Akademik Veri Yönetim Sistemi
Tezin Türü: Doktora
Tezin Yürütüldüğü Kurum: Orta Doğu Teknik Üniversitesi, Fen Edebiyat Fakültesi, Biyolojik Bilimler Bölümü, Türkiye
Tezin Onay Tarihi: 2007
Öğrenci: İREM KARAMOLLAOĞLU
Danışman: HÜSEYİN AVNİ ÖKTEM
Özet:A great effort has been recently devoted to the development of new devices for the detection of specific sequences of DNA, due to increasing need of label - free, fast, cheap, and miniaturized analytical systems able to detect target sequences for screening purposes, especially in food industry for genetically modified organisms (GMOs). In this study, development of a QCM - based DNA biosensor for the detection of the hybridisation of CaMV 35S promoter sequence (P35S) was investigated. Attention was focused on the choice of the coating chemistry that could be used for the immobilisation of probe sequences on the gold surface of the quartz crystal. Two immobilisation procedures were tested and compared considering the amount of the immobilised probe, the extent of the hybridisation reaction, the possibility of regeneration and the absence of non - specific adsorption. The two coating methods were based on the use of self - assembled monolayers. One of them employed the interaction between the thiol and gold for the immobilisation of a thiolated P35S probe, while the other employed formation of functionalised aldehyde groups by ethylenediamine plasma polymerization on the gold surface for the immobilisation of amined P35S probes through gluteraldehyde activation. Results indicated that immobilisation of a thiolated probe provides better immobilisation characteristic, higher sensitivity for the detection of the hybridisation reaction, absence of non - specific adsorption and a higher stability with respect to the regeneration step.
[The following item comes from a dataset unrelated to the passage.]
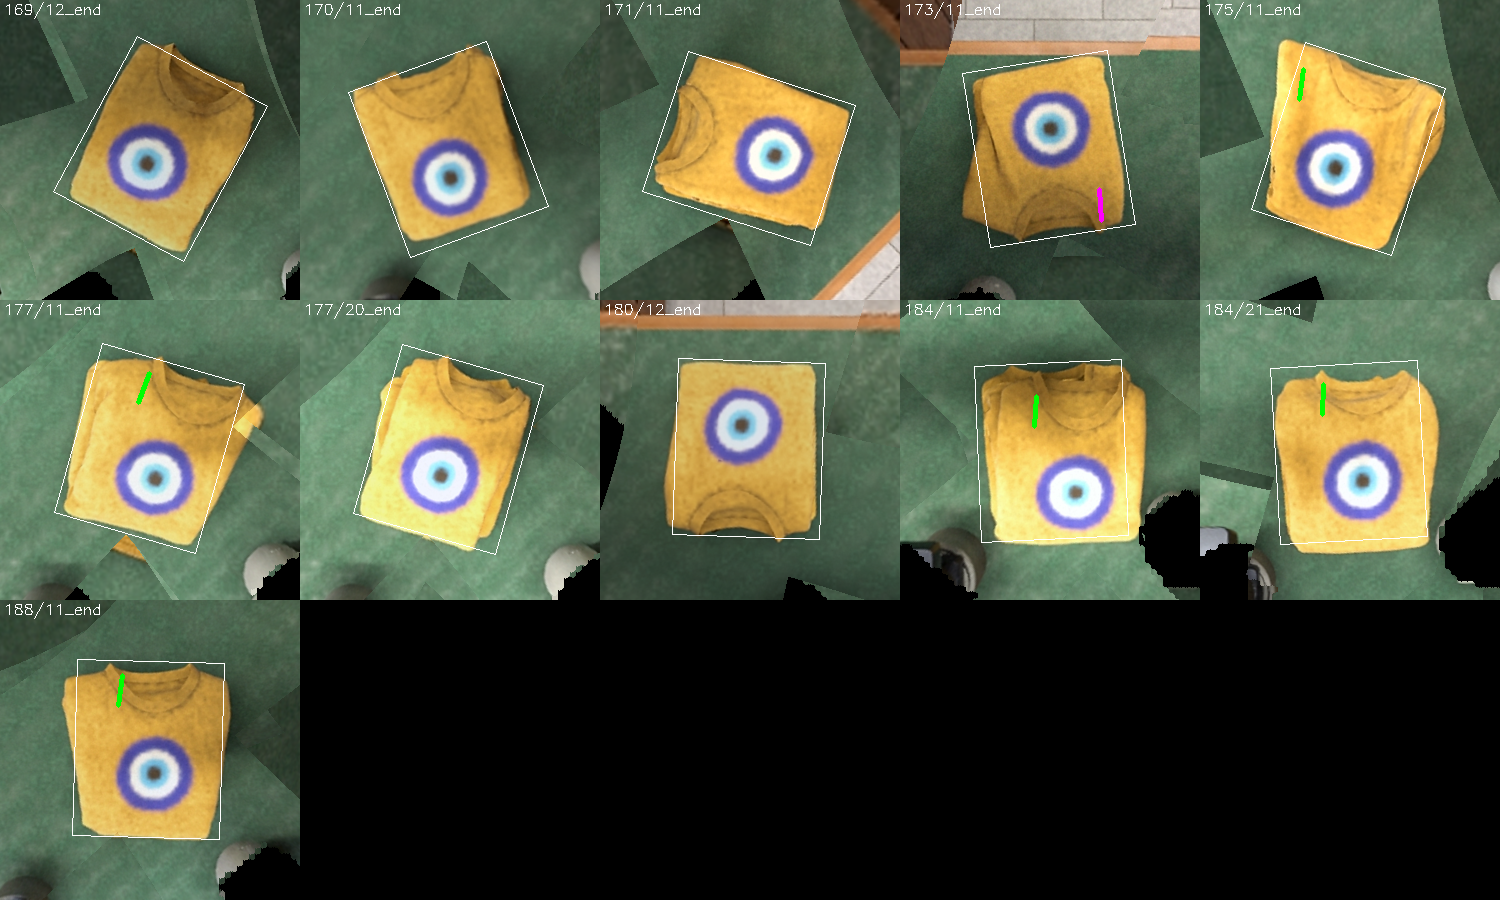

The optimised immobilisation procedure for the thiolated probe was used for the detection of P35S sequence in PCR - amplified DNAs and in real samples of pflp - gene inserted tobacco plants that produce ferrodoxin like protein additionally. Fragmentation of the genomic DNAs were achieved by digestion with restriction endonucleases and sonication. The obtained results from the fragmented genomic DNAs demonstrated that it is possible to detect the target sequence directly in non-amplified genomic DNAs by using the developed QCM - based DNA biosensor system. The developed QCM-based DNA biosensor represented promising results for a real-time, label - free, direct detection of DNA samples for the screening of GMOs.